DIIV: Raining On Your Pillow - Video Out Today
by Jak Ritger
A new video for dream grunge four-piece, DIIV is out today. Raining On Your Pillow is directed by TRLLM (Jak & K8) with original drawings by Fall River visionary, Harry Gould Harvey IV. K8 edited as I filmed over the course of months.
This video project came together in one of those very serendipitous moments that makes you want to start believing in the quantum programming of the universe or some such. Here are the Cliffs Notes: My search for intriguing art in the Boston area lead me to a brilliant emerging institution known as "Fall River Museum of Contemporary Art" (more on my experience at FR.MoCA soon). The small but formidable project space gallery is piloted by Brittni Ann Harvey and Harry Gould Harvey IV. I clicked with these two immediately, sharing a love of eccentric artists, tech criticism and socially engaged practice. We attended the whirlwind "Debates in AI" symposium at RISD in April where we discussed the role of AI in the future of art and labor with various speakers and attendees. These conversations informed the development of the video project that unfolded in the stochastic soup of fate late that month.
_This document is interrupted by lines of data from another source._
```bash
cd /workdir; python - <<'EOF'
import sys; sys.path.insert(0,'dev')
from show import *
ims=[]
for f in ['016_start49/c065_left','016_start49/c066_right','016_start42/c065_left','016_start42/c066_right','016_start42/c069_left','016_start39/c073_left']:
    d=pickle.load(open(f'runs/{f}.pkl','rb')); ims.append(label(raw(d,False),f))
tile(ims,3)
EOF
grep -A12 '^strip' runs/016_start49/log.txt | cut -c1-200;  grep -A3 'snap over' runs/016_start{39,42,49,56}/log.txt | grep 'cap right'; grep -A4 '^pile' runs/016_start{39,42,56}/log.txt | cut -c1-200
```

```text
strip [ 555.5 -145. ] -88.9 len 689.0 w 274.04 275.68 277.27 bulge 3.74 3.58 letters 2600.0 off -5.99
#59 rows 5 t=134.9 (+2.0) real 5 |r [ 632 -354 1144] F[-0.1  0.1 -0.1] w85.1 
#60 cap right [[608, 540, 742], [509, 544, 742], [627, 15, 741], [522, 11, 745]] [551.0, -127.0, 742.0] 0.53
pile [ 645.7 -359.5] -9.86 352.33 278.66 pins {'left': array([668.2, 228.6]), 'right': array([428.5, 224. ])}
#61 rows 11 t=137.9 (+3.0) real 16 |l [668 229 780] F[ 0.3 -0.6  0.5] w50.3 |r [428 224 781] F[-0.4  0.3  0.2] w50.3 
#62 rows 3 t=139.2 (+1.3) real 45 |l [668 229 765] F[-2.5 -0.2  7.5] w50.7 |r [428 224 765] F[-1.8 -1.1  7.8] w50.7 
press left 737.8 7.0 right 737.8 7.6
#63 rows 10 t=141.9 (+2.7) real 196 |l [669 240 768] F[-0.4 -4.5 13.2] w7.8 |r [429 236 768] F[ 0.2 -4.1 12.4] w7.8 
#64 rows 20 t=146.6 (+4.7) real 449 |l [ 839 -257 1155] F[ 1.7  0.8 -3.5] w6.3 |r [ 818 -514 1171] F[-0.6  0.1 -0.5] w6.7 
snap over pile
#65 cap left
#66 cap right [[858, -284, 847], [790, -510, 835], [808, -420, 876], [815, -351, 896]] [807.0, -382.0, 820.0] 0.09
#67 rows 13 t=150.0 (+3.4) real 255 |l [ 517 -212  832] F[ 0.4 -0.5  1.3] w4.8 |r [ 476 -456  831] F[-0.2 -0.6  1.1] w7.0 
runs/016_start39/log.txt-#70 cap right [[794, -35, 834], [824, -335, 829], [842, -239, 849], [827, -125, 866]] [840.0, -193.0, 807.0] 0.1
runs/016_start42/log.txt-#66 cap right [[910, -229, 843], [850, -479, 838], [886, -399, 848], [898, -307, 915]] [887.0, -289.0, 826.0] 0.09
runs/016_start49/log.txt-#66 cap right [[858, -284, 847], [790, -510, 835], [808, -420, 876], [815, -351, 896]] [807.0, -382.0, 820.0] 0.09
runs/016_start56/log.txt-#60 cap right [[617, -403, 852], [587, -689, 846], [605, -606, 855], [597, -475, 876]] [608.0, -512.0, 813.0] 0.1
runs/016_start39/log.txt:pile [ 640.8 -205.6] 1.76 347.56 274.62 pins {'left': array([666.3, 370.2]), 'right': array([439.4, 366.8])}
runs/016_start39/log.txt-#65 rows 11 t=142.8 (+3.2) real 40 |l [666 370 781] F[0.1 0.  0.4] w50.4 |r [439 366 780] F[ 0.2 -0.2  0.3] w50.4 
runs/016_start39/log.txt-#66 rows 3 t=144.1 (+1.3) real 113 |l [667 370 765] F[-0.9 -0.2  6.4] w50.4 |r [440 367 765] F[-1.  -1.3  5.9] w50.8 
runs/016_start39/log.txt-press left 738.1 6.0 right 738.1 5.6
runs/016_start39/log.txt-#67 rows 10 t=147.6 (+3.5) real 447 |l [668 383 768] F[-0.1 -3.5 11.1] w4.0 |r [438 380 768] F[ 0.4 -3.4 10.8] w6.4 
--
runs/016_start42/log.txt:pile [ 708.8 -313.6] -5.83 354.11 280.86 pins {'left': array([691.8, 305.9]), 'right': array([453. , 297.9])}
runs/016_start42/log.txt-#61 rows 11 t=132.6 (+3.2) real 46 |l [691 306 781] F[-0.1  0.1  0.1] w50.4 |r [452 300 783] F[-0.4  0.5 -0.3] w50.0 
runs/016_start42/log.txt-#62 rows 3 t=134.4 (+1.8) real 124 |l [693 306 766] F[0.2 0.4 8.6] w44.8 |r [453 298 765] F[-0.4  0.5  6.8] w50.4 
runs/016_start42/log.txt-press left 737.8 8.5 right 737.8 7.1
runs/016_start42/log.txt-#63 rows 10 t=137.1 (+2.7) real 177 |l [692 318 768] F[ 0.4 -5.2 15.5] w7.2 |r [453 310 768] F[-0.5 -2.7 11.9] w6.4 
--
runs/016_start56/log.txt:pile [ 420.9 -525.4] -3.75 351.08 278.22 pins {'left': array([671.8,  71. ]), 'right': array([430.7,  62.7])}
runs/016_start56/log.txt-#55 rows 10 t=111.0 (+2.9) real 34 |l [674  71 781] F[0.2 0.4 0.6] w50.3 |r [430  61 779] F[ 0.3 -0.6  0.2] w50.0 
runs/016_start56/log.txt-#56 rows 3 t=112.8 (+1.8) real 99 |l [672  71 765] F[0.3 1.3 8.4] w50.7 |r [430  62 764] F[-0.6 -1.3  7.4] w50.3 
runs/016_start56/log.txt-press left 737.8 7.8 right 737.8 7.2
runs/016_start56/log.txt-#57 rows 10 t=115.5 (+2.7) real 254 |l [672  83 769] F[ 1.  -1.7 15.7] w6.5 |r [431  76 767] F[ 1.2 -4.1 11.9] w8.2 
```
Harry was first to put me on to DIIV's new record release run for "Frog in Boiling Water". It utilized a playfully schizophrenic mix net-art, conspiracy and spoof video. The band played SNL in an alternate reality hosted by Fred Durst while a military general directs the optics. DIIV partners with a shady corporate firm "Soul-Net" releasing a website and video to communicate the virtues of the partnership, which spurs an activist reaction: a group called F.I.B.W. (Freedom In A Boundless World) drops a doxxy website to expose the truth. My interest in Psychological Operations was piqued. Harry, who had a connection to the band, reached out to see if we could help contribute to their speculative folklore building, and one thing lead to another and ROYP video was born.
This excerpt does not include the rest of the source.